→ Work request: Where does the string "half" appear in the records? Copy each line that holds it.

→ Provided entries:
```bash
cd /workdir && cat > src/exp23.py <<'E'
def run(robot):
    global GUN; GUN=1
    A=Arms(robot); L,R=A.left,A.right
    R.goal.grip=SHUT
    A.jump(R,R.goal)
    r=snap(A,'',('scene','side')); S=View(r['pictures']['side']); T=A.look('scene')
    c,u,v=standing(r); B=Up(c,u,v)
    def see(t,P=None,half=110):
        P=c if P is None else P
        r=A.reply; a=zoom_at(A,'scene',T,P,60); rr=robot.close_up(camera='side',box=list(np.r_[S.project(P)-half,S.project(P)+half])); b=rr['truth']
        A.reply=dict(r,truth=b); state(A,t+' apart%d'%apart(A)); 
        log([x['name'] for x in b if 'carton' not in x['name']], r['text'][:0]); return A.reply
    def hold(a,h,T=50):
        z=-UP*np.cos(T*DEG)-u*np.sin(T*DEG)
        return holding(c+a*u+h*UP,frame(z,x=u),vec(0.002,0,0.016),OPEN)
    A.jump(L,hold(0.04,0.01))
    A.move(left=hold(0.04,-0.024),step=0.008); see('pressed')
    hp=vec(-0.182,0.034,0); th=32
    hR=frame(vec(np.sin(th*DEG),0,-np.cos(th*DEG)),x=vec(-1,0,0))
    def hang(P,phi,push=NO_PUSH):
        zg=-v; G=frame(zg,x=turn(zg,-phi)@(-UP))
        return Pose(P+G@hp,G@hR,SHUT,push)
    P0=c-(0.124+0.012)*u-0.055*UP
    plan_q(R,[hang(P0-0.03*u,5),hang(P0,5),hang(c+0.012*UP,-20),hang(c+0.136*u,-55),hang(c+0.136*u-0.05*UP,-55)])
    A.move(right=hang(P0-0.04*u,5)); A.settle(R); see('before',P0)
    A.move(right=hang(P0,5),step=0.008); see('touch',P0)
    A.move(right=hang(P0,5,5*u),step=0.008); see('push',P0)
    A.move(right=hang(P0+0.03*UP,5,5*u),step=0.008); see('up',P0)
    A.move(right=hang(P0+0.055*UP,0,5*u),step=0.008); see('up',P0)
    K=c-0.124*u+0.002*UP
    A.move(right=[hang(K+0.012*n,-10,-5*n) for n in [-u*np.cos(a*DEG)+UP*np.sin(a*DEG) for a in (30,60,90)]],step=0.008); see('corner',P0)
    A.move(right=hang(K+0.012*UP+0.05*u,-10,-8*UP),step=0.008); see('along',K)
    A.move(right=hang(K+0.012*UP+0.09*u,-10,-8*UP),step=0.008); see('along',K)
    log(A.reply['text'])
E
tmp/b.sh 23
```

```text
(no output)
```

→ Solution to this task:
    def see(t,P=None,half=110):
        r=A.reply; a=zoom_at(A,'scene',T,P,60); rr=robot.close_up(camera='side',box=list(np.r_[S.project(P)-half,S.project(P)+half])); b=rr['truth']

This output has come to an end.